Compared with other BTMS technologies, the structure design of the BTMS with immersion cooling is simple and compact. Its pressure drop is lower, and it can achieve a better cooling effect with smaller power consumption. The temperature uniformity can also be improved through the adjustments of design and working parameters.
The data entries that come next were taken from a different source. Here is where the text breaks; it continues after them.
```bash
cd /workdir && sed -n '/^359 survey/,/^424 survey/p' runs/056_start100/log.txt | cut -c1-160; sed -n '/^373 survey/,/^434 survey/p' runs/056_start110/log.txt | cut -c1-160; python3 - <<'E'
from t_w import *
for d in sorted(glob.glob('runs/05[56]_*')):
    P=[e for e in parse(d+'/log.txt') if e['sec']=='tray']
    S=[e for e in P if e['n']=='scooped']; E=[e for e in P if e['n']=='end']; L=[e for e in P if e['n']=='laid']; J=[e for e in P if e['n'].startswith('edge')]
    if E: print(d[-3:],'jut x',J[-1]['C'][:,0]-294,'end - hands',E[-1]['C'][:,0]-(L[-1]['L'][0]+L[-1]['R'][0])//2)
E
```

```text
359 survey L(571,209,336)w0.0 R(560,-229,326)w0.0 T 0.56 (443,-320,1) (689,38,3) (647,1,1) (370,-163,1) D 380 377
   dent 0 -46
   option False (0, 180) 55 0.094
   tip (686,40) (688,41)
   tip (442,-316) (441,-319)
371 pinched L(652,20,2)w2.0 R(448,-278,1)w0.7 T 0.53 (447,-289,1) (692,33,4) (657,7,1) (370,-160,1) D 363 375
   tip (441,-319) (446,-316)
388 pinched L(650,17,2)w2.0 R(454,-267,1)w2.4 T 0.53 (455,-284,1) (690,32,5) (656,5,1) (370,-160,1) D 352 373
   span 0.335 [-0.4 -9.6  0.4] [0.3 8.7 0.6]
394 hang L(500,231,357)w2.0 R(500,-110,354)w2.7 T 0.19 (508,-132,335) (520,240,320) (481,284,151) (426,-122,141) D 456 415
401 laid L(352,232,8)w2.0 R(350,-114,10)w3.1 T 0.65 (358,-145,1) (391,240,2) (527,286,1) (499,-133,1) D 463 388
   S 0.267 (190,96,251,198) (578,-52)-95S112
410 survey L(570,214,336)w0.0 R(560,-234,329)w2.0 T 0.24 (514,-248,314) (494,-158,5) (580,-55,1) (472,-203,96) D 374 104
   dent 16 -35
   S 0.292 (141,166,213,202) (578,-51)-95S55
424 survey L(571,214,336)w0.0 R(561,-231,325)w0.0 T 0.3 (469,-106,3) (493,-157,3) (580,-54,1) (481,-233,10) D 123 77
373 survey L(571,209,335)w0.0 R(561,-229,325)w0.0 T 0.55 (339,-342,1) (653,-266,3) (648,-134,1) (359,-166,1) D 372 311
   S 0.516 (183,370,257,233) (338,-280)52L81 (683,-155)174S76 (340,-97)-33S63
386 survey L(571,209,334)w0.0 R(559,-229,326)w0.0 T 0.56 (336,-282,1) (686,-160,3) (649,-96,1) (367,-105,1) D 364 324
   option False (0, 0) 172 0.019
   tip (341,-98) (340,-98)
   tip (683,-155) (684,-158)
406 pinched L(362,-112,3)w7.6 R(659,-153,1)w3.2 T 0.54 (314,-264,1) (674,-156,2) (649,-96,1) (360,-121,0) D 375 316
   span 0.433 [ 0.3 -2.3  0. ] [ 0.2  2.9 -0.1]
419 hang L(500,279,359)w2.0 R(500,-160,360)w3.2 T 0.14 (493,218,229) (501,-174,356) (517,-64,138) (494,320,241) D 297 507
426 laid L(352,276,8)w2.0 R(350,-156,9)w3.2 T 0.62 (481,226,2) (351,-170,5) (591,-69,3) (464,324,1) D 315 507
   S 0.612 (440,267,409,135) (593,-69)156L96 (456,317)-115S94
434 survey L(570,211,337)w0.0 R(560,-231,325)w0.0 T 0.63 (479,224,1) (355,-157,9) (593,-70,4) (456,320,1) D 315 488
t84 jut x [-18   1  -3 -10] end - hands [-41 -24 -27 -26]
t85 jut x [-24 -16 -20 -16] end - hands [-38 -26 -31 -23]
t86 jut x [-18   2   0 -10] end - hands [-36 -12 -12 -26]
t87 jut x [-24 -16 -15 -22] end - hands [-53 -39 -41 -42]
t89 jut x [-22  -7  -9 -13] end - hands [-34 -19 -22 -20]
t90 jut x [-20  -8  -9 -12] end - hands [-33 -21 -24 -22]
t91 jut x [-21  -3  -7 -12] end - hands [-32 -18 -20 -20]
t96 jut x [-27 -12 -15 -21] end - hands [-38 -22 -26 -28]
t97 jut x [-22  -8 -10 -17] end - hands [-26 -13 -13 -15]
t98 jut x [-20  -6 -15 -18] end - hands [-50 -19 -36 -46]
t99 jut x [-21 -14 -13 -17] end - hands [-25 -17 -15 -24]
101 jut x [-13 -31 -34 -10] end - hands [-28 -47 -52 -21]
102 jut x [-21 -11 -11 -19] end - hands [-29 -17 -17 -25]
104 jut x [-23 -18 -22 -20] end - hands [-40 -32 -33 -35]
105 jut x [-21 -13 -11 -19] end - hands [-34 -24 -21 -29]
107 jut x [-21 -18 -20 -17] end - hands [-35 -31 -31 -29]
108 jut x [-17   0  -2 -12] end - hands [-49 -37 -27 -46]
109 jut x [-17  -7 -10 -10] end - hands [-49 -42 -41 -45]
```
So, the BTMS with immersion cooling has good application prospects in electric vehicles.

Author Contributions

Conceptualization, Y.W. and Y.Z.; methodology, Y.Z.; software, Y.Z. and Z.W.; validation, Y.W. and Y.Z.; formal analysis, Y.Z.; investigation, Y.Z.; resources, Z.X.; data curation, Z.W.; writing—original draft preparation, Y.Z.; writing—review and editing, Z.X. and Y.W.; visualization, Z.W.; supervision, Y.W.; project administration, Z.X.; funding acquisition, Z.X. and Y.W. All authors have read and agreed to the published version of the manuscript.

Funding

This work is supported by Shandong Provincial Natural Science Foundation, China (ZR2020ME138); Guangdong Provincial Natural Science Foundation, China (2022A1515010240); National Key R&D Program of China (SQ2020YFF0416411); Key R&D Program of Shandong Province (2019JZZY010914); Foundation of State Key Laboratory of Automotive Simulation and Control (20181102).

Data Availability Statement

The data that support the findings of this study are available from the corresponding author upon reasonable request.

Conflicts of Interest

There are no relevant financial or non-financial competing interests to report.